The Psychology of Failure Reporting
- Alex Cowhig
- Jul 9, 2021
- 8 min read

Key thoughts discussed
· Ensure your alerting process isn’t noisy as people will find a way to silence the noise and your alerts will become meaningless
· Consider how the recipient of the alerts will react in the long term and how you want them to react
· Consider the level of independence of your notification service from your business processes so that they do not fail at the same time or under the same conditions
· Don’t target full automation but rather drive out unnecessary inefficiency and achieve scalability
Summary
When an IT process fails, we usually need to intervene to get things back on track or even just let our customers know that there will be a delay in the service we are providing to them. It's therefore important to have appropriate alerting in place. It's important to carefully think about how we do this. How people react to different alerting styles really matters.
Some Detail
In theory, the requirement to report IT failures is simple and may read something like:
· As a <business operations manager>,
· I want to be notified every time the <customer phone number update process> fails,
· So that I can <ensure that we hold off making calls to new customers until it is run>.
In the above user story, the elements in brackets could be any role, process and action which fits your operation.
Essentially, the requirement states… “I want to know every time something goes wrong with the named process”.
The problem comes when we consider the person receiving the notifications and some of the real-world scenarios that occur.
For example, what happens when the process works well for a few weeks and doesn’t suffer a failure?
This is good news, right?
In reality, the person we’re alerting to these failures starts getting twitchy and thinking things like “are the alerts getting blocked?” or “Has the alerting process stopped working?” To be fair, while frustrating for those who have built and are running such processes, these are perfectly reasonable questions. Either of those things may actually be happening. How can someone tell if no notification of a failure means that the process is working perfectly or, there is indeed something blocking the reporting of the errors? The truth is that they can’t tell so these concerns are both reasonable and rational.
If we subsequently prove that over the next few months everything is ok and that no report of a failure is good news, we risk complacency. Now, if the system reporting the failures really does suffer from an issue, no one is going to raise a concern as we have conditioned them to think that no news is good news.
Let’s look at our options on how to deal with this challenge when designing failure notifications.
The most common and immediate reaction if for the reporting of successes as well as failures each time the process runs.
· As a <business operations manager>,
· I want to be notified of the success or failure state of the process every time the <customer phone number update process> runs,
· So that I can <ensure that we hold off making calls to new customers until it is run successfully>.

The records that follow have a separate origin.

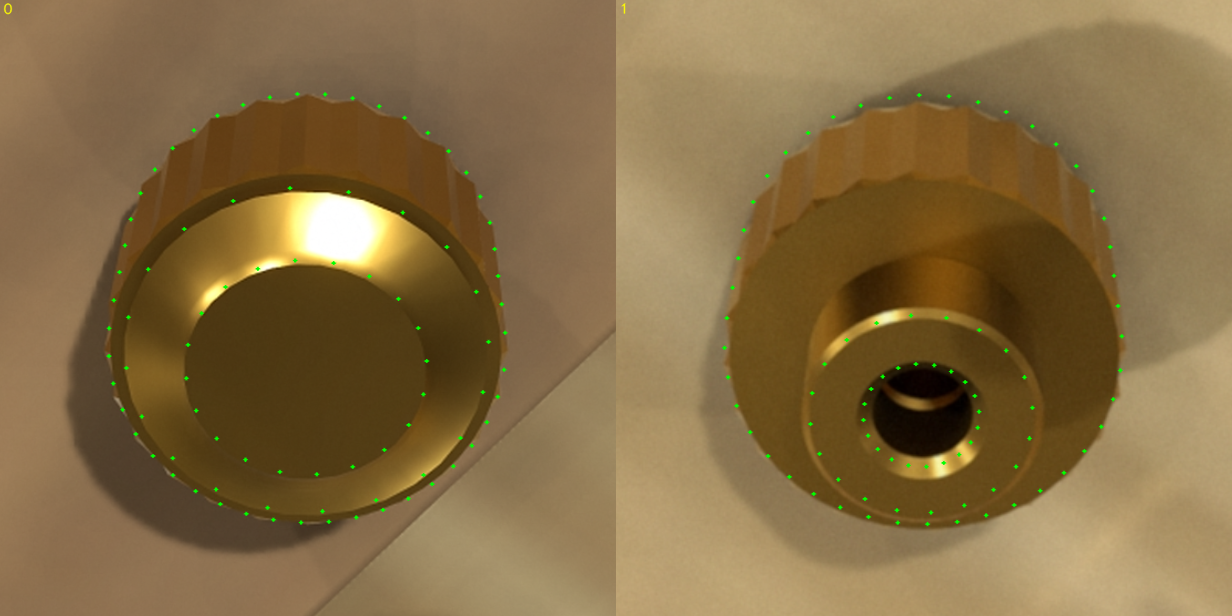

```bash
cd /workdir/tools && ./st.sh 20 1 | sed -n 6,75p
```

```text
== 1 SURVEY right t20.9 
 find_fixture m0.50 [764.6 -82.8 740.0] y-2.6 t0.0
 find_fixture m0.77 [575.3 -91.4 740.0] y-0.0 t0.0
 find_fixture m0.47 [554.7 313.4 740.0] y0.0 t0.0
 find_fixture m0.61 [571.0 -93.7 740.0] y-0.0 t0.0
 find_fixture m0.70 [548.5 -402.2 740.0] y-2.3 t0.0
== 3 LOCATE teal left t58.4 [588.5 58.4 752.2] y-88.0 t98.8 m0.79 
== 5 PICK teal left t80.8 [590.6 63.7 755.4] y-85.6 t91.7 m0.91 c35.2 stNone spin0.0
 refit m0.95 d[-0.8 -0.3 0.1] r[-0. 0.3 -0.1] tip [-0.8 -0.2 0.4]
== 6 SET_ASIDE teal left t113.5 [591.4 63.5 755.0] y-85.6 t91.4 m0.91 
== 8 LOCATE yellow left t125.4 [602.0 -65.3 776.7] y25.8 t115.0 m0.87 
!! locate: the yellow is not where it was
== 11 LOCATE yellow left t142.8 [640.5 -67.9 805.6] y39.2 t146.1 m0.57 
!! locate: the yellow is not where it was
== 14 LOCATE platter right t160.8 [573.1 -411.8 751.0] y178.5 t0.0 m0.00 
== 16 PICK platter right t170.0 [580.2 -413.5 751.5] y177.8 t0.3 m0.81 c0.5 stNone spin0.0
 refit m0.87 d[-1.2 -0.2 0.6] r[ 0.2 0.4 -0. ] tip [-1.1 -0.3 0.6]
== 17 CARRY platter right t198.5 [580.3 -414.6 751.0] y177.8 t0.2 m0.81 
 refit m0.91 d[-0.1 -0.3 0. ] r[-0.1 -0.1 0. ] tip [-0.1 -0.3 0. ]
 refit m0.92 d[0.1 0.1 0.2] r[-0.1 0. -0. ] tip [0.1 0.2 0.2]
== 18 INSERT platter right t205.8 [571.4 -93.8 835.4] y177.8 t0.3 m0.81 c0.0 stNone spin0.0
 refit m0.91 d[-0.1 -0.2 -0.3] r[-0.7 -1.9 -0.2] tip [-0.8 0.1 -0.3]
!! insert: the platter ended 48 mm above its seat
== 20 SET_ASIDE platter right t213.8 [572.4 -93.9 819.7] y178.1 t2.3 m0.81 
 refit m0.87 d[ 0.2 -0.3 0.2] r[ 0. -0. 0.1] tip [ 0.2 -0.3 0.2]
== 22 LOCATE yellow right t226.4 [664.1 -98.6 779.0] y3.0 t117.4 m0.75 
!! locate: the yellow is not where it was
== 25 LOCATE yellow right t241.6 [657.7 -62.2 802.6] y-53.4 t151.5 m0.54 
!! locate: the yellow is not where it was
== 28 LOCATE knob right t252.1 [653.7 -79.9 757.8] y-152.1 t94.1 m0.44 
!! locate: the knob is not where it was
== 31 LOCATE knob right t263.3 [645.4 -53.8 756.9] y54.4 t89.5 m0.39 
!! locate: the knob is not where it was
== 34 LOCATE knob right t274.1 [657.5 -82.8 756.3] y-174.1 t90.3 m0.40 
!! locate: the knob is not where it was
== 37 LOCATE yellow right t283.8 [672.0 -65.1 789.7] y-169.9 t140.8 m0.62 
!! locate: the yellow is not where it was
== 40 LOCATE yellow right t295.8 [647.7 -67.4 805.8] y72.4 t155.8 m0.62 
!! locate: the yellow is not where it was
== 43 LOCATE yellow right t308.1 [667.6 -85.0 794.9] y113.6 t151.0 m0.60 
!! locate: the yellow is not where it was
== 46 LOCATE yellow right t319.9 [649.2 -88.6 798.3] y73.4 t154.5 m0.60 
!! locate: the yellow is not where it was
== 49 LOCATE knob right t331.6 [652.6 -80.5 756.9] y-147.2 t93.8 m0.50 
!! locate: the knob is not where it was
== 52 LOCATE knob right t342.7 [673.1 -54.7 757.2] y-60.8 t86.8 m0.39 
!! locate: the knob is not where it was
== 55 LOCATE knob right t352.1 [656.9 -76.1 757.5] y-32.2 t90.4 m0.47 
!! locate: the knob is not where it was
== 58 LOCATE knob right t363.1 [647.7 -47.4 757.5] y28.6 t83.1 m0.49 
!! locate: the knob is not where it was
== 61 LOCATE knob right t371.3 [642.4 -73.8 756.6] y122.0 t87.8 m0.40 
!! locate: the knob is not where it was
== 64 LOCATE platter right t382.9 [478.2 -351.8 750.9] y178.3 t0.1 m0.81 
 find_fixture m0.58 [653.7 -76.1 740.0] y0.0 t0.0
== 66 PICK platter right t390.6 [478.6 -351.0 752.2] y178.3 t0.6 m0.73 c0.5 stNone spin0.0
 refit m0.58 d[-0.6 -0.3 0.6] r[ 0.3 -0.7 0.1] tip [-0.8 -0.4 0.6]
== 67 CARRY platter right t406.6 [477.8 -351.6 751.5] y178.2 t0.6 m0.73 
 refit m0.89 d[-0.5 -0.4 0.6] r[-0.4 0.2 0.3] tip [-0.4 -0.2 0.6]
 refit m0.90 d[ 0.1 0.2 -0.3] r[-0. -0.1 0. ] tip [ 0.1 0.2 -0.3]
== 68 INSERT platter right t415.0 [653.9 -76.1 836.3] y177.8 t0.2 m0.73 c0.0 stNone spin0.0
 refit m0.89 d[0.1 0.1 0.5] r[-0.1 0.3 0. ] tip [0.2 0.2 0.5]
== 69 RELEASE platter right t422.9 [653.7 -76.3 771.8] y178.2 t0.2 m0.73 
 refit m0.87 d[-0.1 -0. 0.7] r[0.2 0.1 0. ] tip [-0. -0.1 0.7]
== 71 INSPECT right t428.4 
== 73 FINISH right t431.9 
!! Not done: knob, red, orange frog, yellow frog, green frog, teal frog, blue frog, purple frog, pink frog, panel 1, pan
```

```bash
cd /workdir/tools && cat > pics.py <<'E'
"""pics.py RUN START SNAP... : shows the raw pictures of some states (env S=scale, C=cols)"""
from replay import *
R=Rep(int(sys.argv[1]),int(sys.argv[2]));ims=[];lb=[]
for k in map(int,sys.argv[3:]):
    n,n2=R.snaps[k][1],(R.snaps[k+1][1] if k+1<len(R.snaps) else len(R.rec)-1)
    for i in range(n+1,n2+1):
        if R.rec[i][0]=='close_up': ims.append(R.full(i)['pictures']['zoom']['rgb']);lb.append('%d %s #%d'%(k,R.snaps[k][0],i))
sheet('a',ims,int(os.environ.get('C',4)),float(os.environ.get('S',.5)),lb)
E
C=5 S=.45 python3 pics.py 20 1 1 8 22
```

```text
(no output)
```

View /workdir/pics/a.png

In theory, this deals with the challenge, but I don't personally think this is a great idea. Three scenarios now exist:
1 – You receive a success alert: All is good in the world.
2 – You receive a failure alert: You know there is a problem with your customer phone number update process.
3 – You don’t receive an alert: You know there is a problem with your alerting process.
This is shown on the grid below.

Notice though that a few things have happened.
Firstly, we are now required to consider the failure reporting mechanism in our thinking as a business operations manager, we don’t want to care about this but we’re having to. This also complicates things for us as all we really want to know is if our process has run and if our business has been impacted so that we can take necessary action.
Secondly, in scenario 3, all we know is that there is an issue with the alerting process. We’re still left not knowing if there is an issue with our main process so while this information is somewhat useful to prompt action, we actually don’t have the information we’re most interested in. We don’t know if we can run business as usual and call our new customers or if we have to ask the operations team to focus on other things for the time being.
Lastly, and definitely not least, is we’re receiving an alert every time the process runs. Consider what this means for a daily process (and bear in mind that many processes today can run much more frequently) which is generating around 30 notifications per month. How are these notifications being delivered? Email is common, text messages too, or perhaps reports which the operations manager needs to access.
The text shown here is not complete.